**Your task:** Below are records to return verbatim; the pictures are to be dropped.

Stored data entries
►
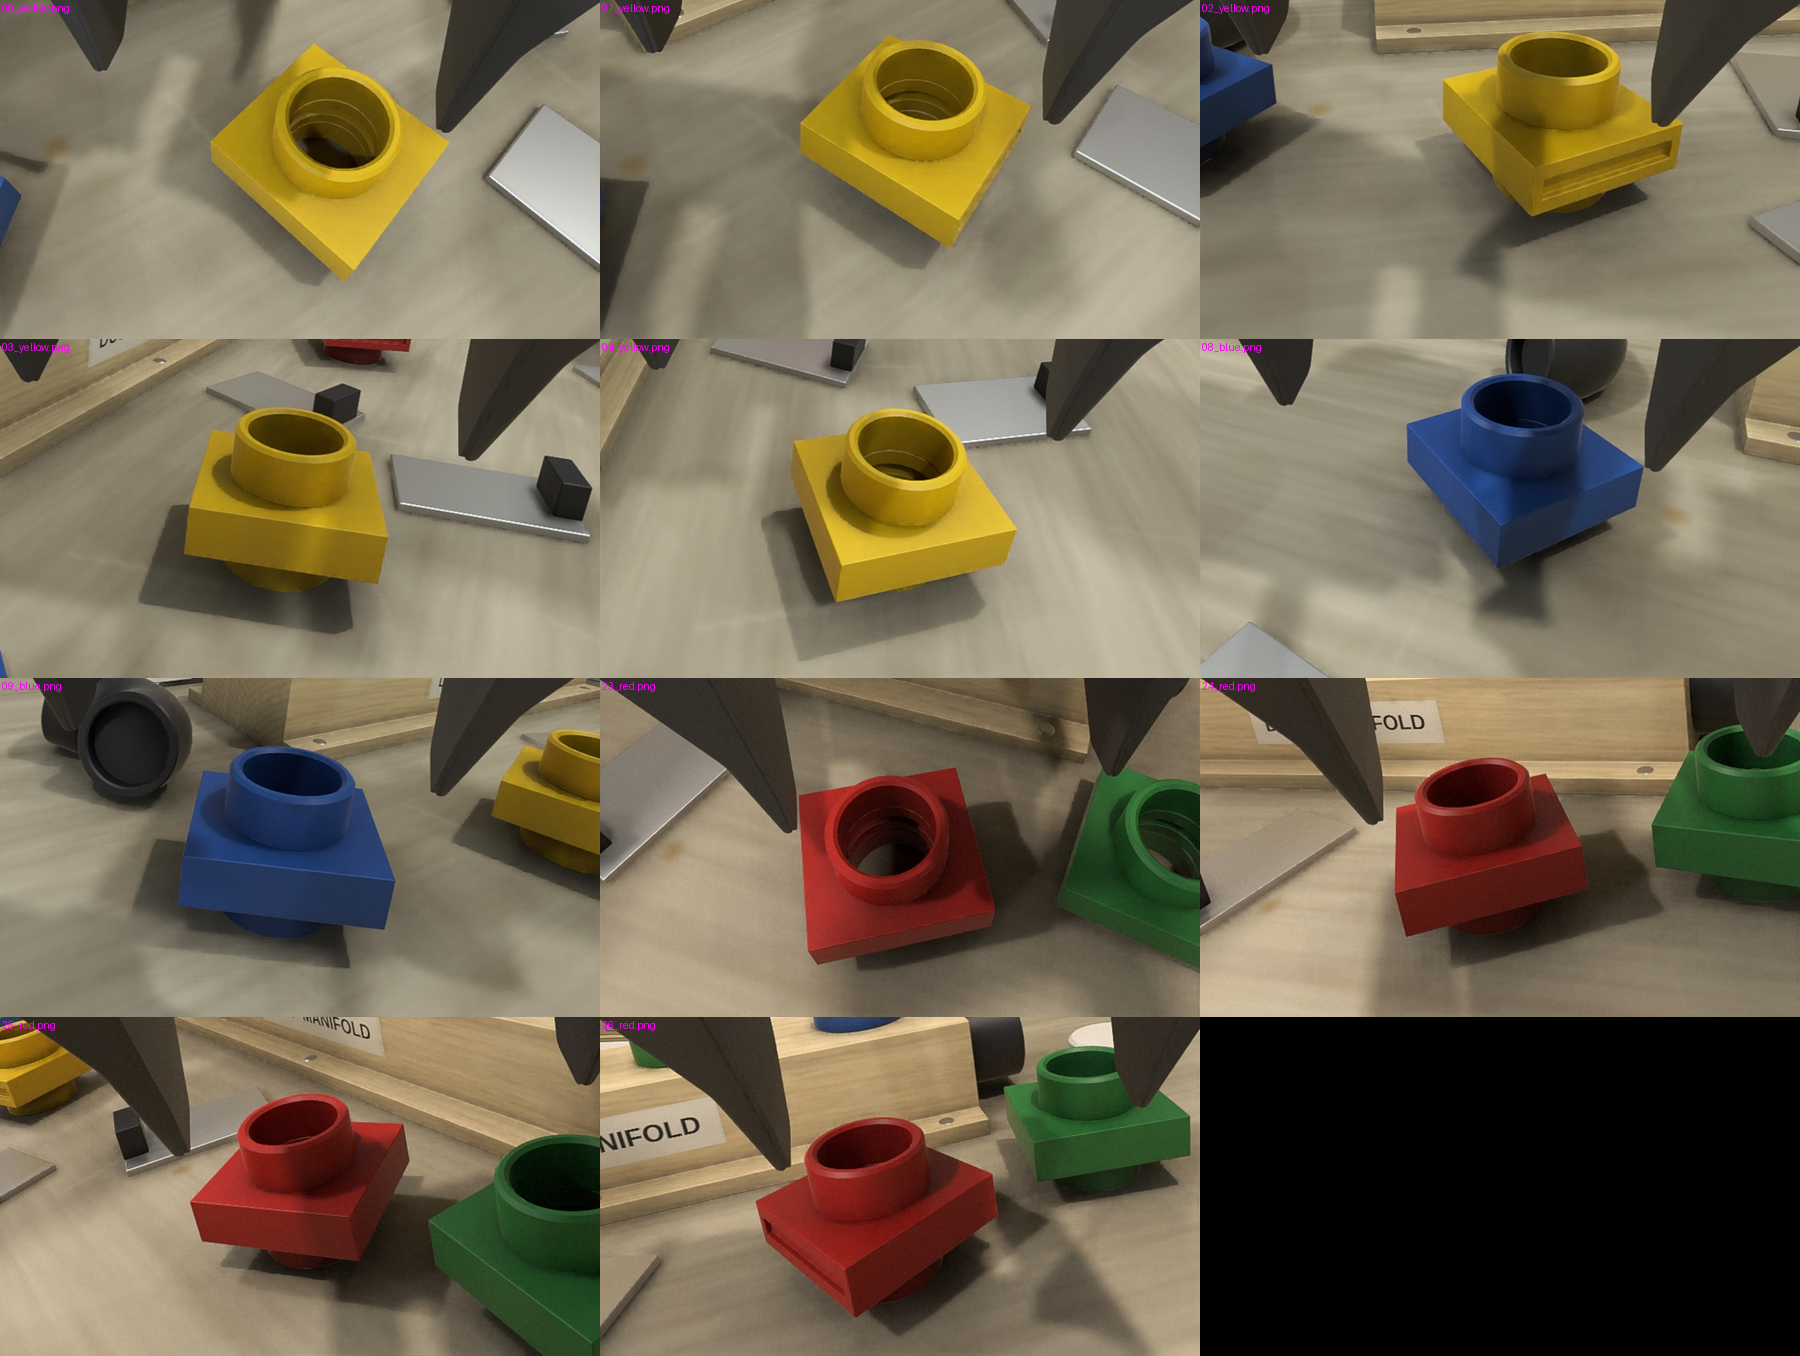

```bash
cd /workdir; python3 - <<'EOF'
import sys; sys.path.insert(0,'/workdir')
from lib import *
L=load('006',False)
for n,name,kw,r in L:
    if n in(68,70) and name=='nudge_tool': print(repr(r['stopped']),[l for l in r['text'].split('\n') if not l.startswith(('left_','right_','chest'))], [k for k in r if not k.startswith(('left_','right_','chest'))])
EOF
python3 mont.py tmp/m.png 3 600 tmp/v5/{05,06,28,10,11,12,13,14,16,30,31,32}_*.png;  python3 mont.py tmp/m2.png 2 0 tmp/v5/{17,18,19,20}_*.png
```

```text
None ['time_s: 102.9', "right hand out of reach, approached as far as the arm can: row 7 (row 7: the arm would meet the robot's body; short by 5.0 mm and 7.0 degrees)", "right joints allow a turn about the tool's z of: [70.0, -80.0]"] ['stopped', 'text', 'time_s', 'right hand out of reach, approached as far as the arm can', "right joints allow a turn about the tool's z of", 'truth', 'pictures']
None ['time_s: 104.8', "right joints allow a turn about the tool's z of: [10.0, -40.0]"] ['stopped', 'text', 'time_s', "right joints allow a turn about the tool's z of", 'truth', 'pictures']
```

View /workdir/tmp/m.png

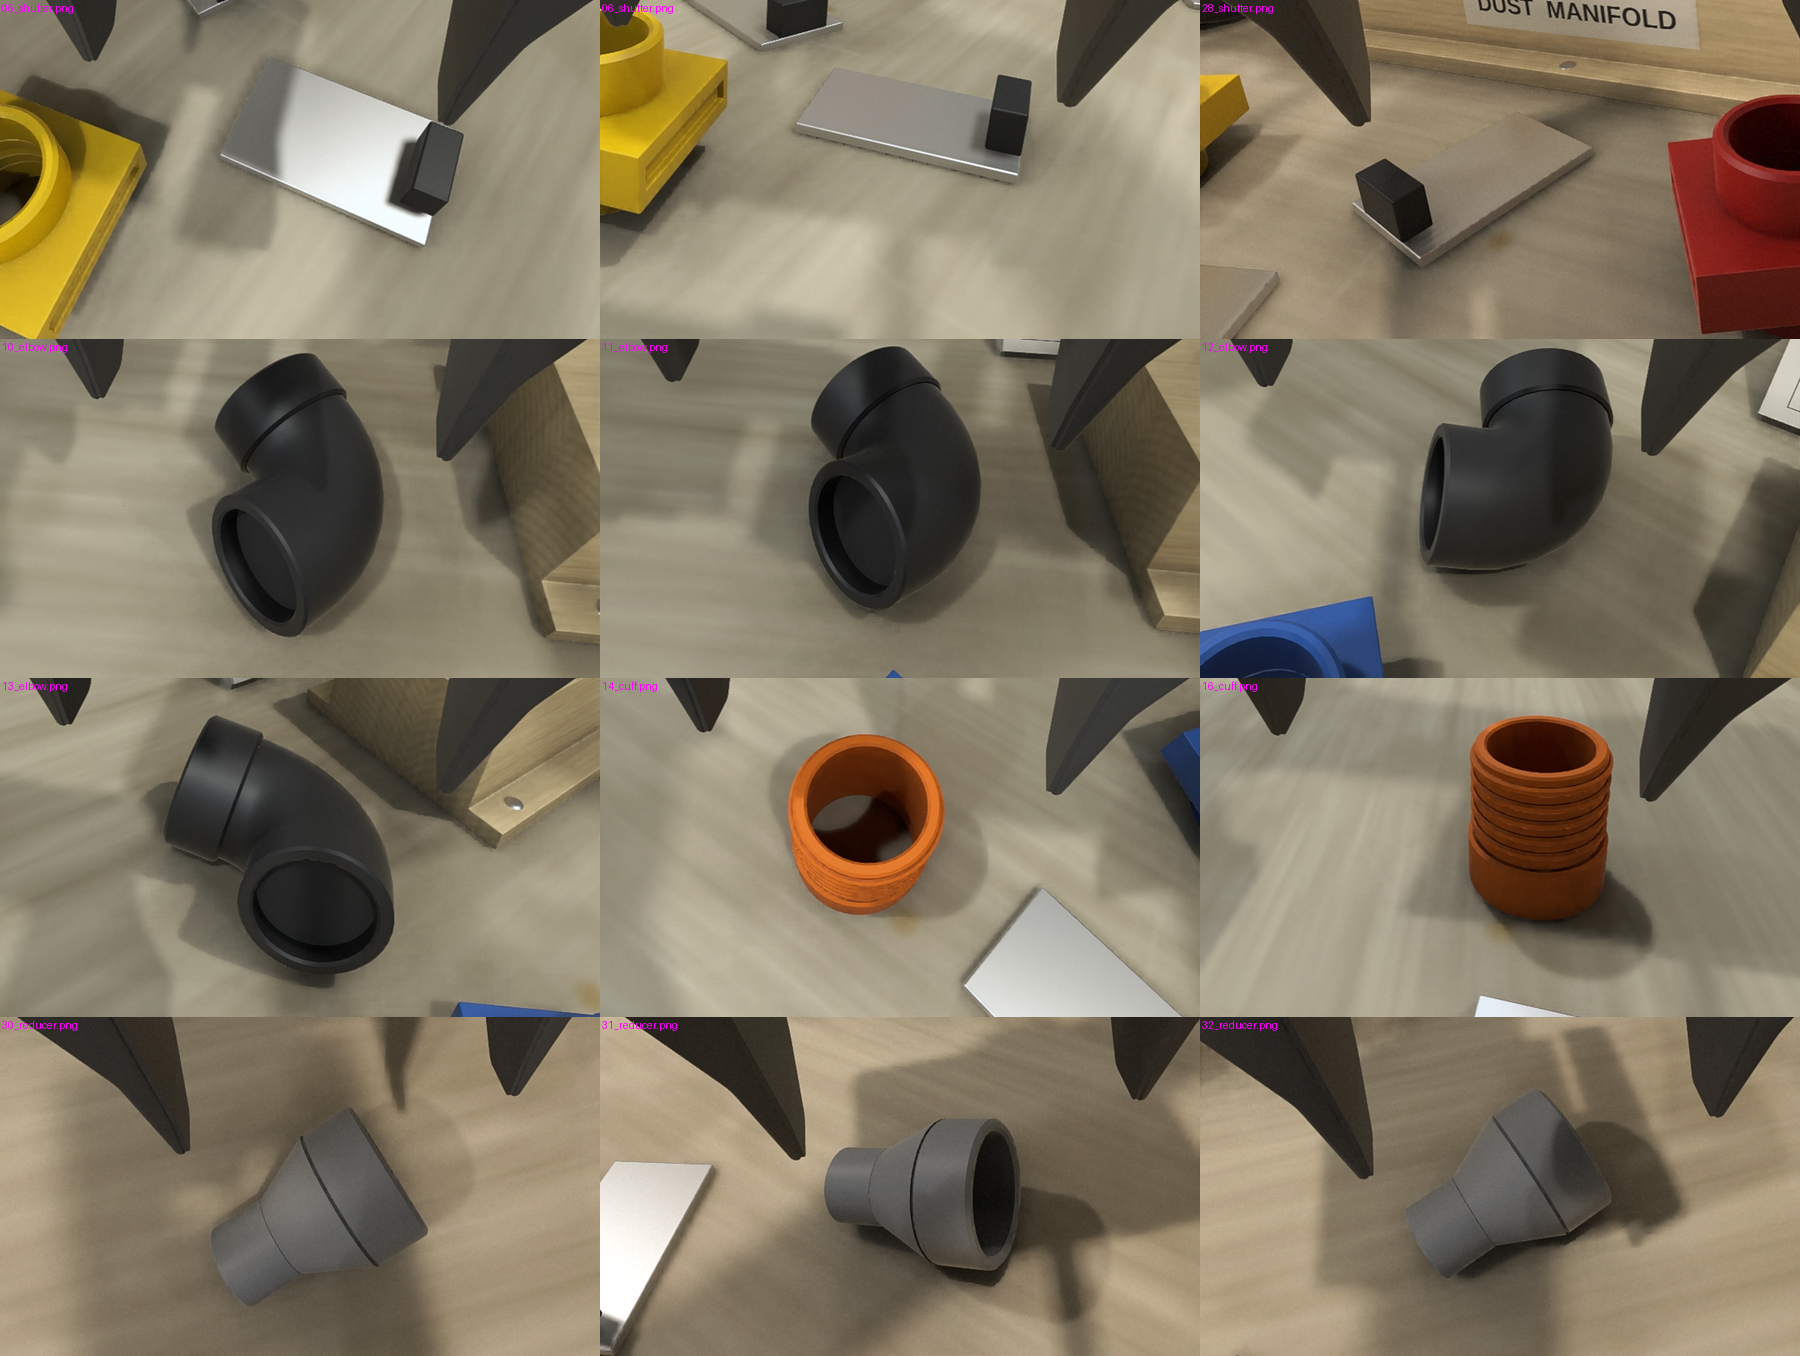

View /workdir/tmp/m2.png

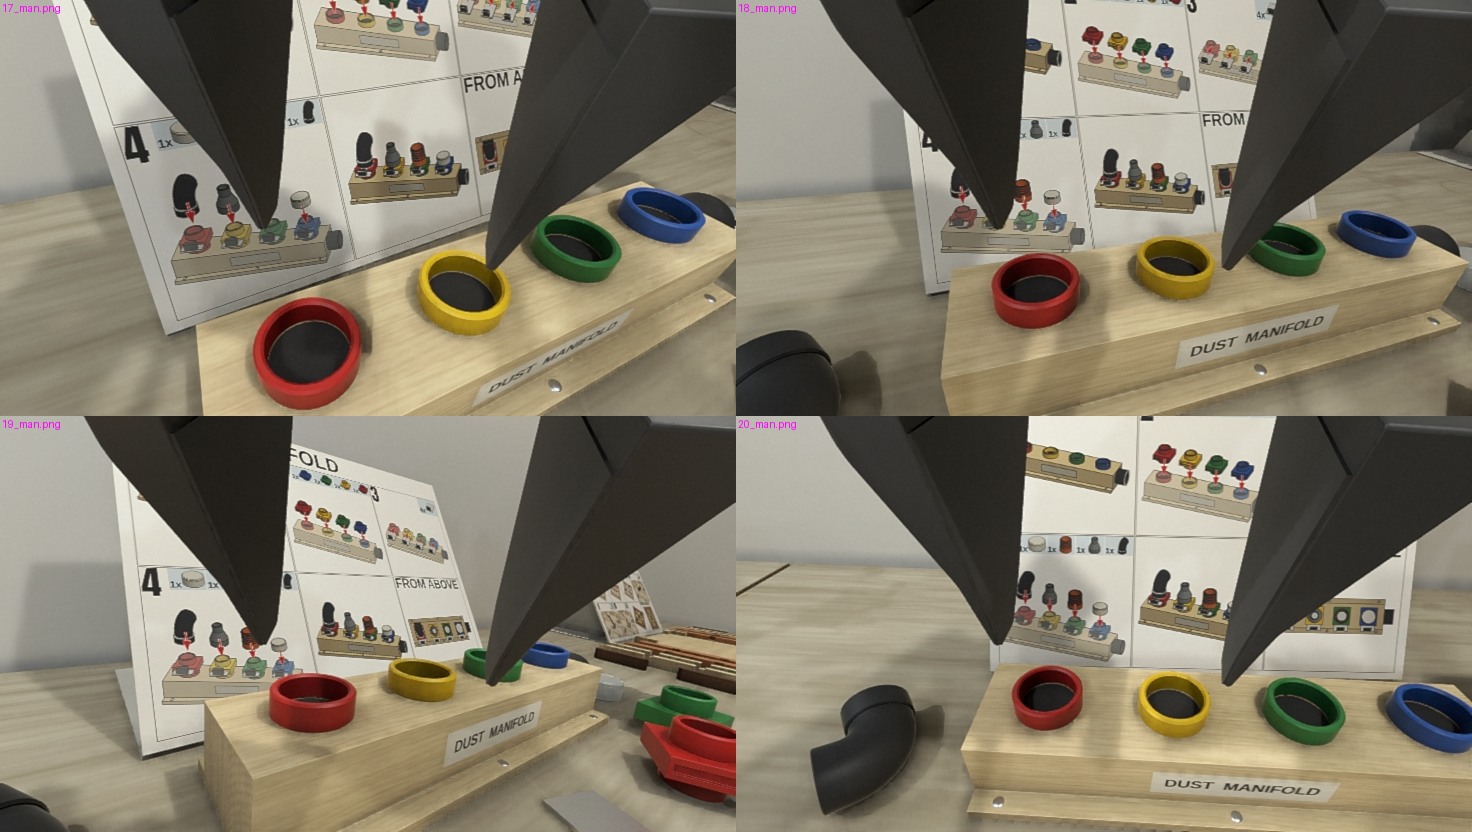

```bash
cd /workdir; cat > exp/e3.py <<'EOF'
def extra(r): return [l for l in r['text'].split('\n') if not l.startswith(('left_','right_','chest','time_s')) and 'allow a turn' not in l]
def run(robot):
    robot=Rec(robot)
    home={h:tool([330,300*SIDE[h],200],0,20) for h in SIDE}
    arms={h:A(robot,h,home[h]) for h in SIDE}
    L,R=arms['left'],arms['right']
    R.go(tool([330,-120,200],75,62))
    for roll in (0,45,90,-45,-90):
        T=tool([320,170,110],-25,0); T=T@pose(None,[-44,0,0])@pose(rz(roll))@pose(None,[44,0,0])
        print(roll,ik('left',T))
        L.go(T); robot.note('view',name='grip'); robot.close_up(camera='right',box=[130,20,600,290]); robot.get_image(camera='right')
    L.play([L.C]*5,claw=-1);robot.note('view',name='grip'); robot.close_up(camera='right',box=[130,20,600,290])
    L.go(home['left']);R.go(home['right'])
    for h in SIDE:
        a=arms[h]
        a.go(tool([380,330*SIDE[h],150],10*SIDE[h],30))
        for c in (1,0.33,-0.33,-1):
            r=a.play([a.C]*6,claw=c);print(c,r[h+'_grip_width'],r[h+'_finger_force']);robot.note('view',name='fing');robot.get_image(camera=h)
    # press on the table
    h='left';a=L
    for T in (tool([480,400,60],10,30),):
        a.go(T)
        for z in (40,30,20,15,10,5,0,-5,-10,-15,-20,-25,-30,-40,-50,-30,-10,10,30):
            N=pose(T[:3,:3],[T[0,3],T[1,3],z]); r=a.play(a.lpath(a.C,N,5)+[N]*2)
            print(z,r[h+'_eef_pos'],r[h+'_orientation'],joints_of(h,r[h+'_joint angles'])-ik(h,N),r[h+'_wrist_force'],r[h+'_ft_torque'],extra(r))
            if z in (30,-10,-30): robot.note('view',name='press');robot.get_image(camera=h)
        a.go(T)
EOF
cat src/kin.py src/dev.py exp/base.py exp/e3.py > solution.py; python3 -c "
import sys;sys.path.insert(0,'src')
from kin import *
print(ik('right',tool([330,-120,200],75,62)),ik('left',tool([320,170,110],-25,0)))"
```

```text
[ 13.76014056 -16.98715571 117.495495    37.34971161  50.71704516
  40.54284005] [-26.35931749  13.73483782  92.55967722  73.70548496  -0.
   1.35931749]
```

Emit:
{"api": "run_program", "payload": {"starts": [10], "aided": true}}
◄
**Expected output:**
```bash
cd /workdir; python3 - <<'EOF'
import sys; sys.path.insert(0,'/workdir')
from lib import *
L=load('006',False)
for n,name,kw,r in L:
    if n in(68,70) and name=='nudge_tool': print(repr(r['stopped']),[l for l in r['text'].split('\n') if not l.startswith(('left_','right_','chest'))], [k for k in r if not k.startswith(('left_','right_','chest'))])
EOF
python3 mont.py tmp/m.png 3 600 tmp/v5/{05,06,28,10,11,12,13,14,16,30,31,32}_*.png;  python3 mont.py tmp/m2.png 2 0 tmp/v5/{17,18,19,20}_*.png
```

```text
None ['time_s: 102.9', "right hand out of reach, approached as far as the arm can: row 7 (row 7: the arm would meet the robot's body; short by 5.0 mm and 7.0 degrees)", "right joints allow a turn about the tool's z of: [70.0, -80.0]"] ['stopped', 'text', 'time_s', 'right hand out of reach, approached as far as the arm can', "right joints allow a turn about the tool's z of", 'truth', 'pictures']
None ['time_s: 104.8', "right joints allow a turn about the tool's z of: [10.0, -40.0]"] ['stopped', 'text', 'time_s', "right joints allow a turn about the tool's z of", 'truth', 'pictures']
```

View /workdir/tmp/m.png


View /workdir/tmp/m2.png


```bash
cd /workdir; cat > exp/e3.py <<'EOF'
def extra(r): return [l for l in r['text'].split('\n') if not l.startswith(('left_','right_','chest','time_s')) and 'allow a turn' not in l]
def run(robot):
    robot=Rec(robot)
    home={h:tool([330,300*SIDE[h],200],0,20) for h in SIDE}
    arms={h:A(robot,h,home[h]) for h in SIDE}
    L,R=arms['left'],arms['right']
    R.go(tool([330,-120,200],75,62))
    for roll in (0,45,90,-45,-90):
        T=tool([320,170,110],-25,0); T=T@pose(None,[-44,0,0])@pose(rz(roll))@pose(None,[44,0,0])
        print(roll,ik('left',T))
        L.go(T); robot.note('view',name='grip'); robot.close_up(camera='right',box=[130,20,600,290]); robot.get_image(camera='right')
    L.play([L.C]*5,claw=-1);robot.note('view',name='grip'); robot.close_up(camera='right',box=[130,20,600,290])
    L.go(home['left']);R.go(home['right'])
    for h in SIDE:
        a=arms[h]
        a.go(tool([380,330*SIDE[h],150],10*SIDE[h],30))
        for c in (1,0.33,-0.33,-1):
            r=a.play([a.C]*6,claw=c);print(c,r[h+'_grip_width'],r[h+'_finger_force']);robot.note('view',name='fing');robot.get_image(camera=h)
    # press on the table
    h='left';a=L
    for T in (tool([480,400,60],10,30),):
        a.go(T)
        for z in (40,30,20,15,10,5,0,-5,-10,-15,-20,-25,-30,-40,-50,-30,-10,10,30):
            N=pose(T[:3,:3],[T[0,3],T[1,3],z]); r=a.play(a.lpath(a.C,N,5)+[N]*2)
            print(z,r[h+'_eef_pos'],r[h+'_orientation'],joints_of(h,r[h+'_joint angles'])-ik(h,N),r[h+'_wrist_force'],r[h+'_ft_torque'],extra(r))
            if z in (30,-10,-30): robot.note('view',name='press');robot.get_image(camera=h)
        a.go(T)
EOF
cat src/kin.py src/dev.py exp/base.py exp/e3.py > solution.py; python3 -c "
import sys;sys.path.insert(0,'src')
from kin import *
print(ik('right',tool([330,-120,200],75,62)),ik('left',tool([320,170,110],-25,0)))"
```

```text
[ 13.76014056 -16.98715571 117.495495    37.34971161  50.71704516
  40.54284005] [-26.35931749  13.73483782  92.55967722  73.70548496  -0.
   1.35931749]
```

Emit:
{"api": "run_program", "payload": {"starts": [10], "aided": true}}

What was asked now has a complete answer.